What it showed me is that when it comes to being placed into an unsafe situation especially with men I have not changed at all. I still comply. I comply knowing all that I know now and knowing the world that we live in and the people that live in my area. I said nothing and did nothing. I didnt even text or make a call to someone that would be able to call for help if something went wrong. I just went along because I feared what would happen if I didnt. At first I thought that I may have purposely placed myself in this situation because I wasnt in the best place before going to the store. But I didnt feel as I normally do when I seek danger to cause harm to myself without doing it myself. This was a case of actual fear and panic that if I said no that it would make the situation worse and I just wanted to get home. So how well am I really protecting myself? When it really counts, I cannot keep myself safe. I had so many options in this situation. I could have said no and to get out of my car. I could have gotten out with my keys and went back in the store and told the store owner. I could have even called the police if they didnt get out. I did none of these things. I did what I always have done. I complied. Had this turned into a physical confrontation, I know I would have complied again. I would have never spoken a word to anyone about what happened. There would be no police involved. I would have never gone to that store again even though it is the closest to my home. I would have done the same as I did so many years ago and on too many occasions.

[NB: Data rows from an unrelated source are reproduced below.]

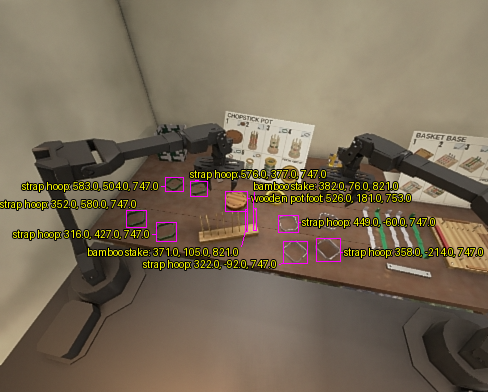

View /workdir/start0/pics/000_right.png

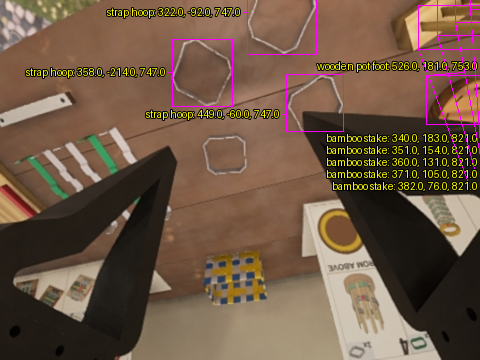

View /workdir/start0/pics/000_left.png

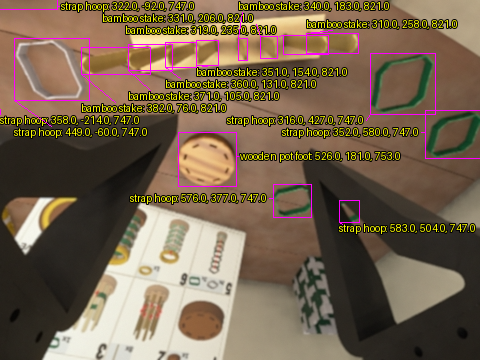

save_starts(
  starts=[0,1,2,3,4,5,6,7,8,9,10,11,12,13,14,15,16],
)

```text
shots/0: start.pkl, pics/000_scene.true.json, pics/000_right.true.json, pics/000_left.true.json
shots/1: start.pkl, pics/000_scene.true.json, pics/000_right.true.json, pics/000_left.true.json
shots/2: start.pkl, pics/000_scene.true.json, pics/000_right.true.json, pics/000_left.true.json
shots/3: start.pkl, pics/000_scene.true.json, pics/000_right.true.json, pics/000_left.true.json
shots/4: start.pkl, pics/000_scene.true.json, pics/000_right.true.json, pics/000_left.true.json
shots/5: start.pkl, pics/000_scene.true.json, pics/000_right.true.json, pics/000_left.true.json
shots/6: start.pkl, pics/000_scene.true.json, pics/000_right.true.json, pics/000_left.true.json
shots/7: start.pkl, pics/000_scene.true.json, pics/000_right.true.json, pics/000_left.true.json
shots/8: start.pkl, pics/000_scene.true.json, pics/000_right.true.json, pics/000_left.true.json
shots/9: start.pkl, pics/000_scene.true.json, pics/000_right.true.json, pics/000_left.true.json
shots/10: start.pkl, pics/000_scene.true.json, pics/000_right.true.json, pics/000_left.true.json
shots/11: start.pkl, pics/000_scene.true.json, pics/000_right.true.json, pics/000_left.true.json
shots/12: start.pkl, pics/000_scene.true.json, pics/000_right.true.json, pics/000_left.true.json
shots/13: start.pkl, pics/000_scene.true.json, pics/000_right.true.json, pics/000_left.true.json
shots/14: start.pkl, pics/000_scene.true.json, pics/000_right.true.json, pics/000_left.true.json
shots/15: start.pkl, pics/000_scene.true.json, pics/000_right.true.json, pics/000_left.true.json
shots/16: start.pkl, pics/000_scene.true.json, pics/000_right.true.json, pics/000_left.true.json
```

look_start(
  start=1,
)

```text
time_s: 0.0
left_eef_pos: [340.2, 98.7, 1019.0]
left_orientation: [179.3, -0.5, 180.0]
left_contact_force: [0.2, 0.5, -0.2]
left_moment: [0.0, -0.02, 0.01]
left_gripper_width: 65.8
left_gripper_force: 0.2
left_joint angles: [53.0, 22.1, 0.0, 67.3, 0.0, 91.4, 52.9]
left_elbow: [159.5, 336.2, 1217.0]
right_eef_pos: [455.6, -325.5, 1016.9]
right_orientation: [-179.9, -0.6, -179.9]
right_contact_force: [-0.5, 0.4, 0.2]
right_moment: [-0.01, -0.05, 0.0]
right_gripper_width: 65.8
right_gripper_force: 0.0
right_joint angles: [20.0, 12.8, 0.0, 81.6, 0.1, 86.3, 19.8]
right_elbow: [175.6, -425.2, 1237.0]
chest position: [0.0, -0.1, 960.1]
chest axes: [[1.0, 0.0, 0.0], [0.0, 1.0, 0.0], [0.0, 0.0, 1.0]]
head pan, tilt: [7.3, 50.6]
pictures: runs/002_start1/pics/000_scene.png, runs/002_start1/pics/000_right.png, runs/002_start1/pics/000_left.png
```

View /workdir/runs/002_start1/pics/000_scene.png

When I was hospitalized for threatening suicide at 13, it was the first time I told anyone a part of what happened. It was another girl, my roommate there. She told another girl who then mentioned it to me.The 2nd girl never mentioned it to any of the staff even after they came in to find out what caused the terrible screaming. The found me crying and rocking in a corner. They walked me out to a padded room for fear I would become violent. On my way out the room I saw the first girl and she seemed to be smiling as if she was proud of herself. While I sat in that padded room for 30 mins rocking and crying I realized that people are not safe either. I vowed that I would never ever let them see me that way again. The staff came to get me out and took me aside to see if I would talk about what happened and why I was screaming. I told them I was fine and there was nothing to worry about. I am sure they didnt buy it but there was no way I was ever going to tell them because they were not safe people. Although the staff told my psychiatrist at the time, I again refused to speak about it. She would surely tell my parents and I would be stuck in this place with these backstabbing people for longer plus having to deal with my family. They would never let me out if that happened. 

This saddens me a great deal. I felt like if I was in trouble, that I would tell someone immediately. i would find the person I trust enough who can walk through the process with me. i would do things very different than before. I have slowly begun to feel safer with a few people.But that was all me living in a fantasy world. It was an illusion. I couldnt even prevent them from getting in my car. There is no way that I would have said anything if things had been worse. So now what do I do? What can I do? The only option I can see is to remain in my home unless I am with someone else. To not engage in any outside activity because home is the place I feel the safest. I can turn on the alarm and bring the dog in. I can keep a weapon near me if something were to happen. Aside from these posts, I have stopped most conversations about what happened. Right now it is down to one person and that is to keep me from doing harm to myself. Where I was starting to feel some safety, I feel like all of that has taken 2 steps back. I will never feel safe. The triggers have been more intense since this last incident. I am hoping to keep this detail up because this doesnt feel safe which makes the title of the blog a lie. How do you let someone behind your wall when you only feel safe because the wall keeps others at a distance.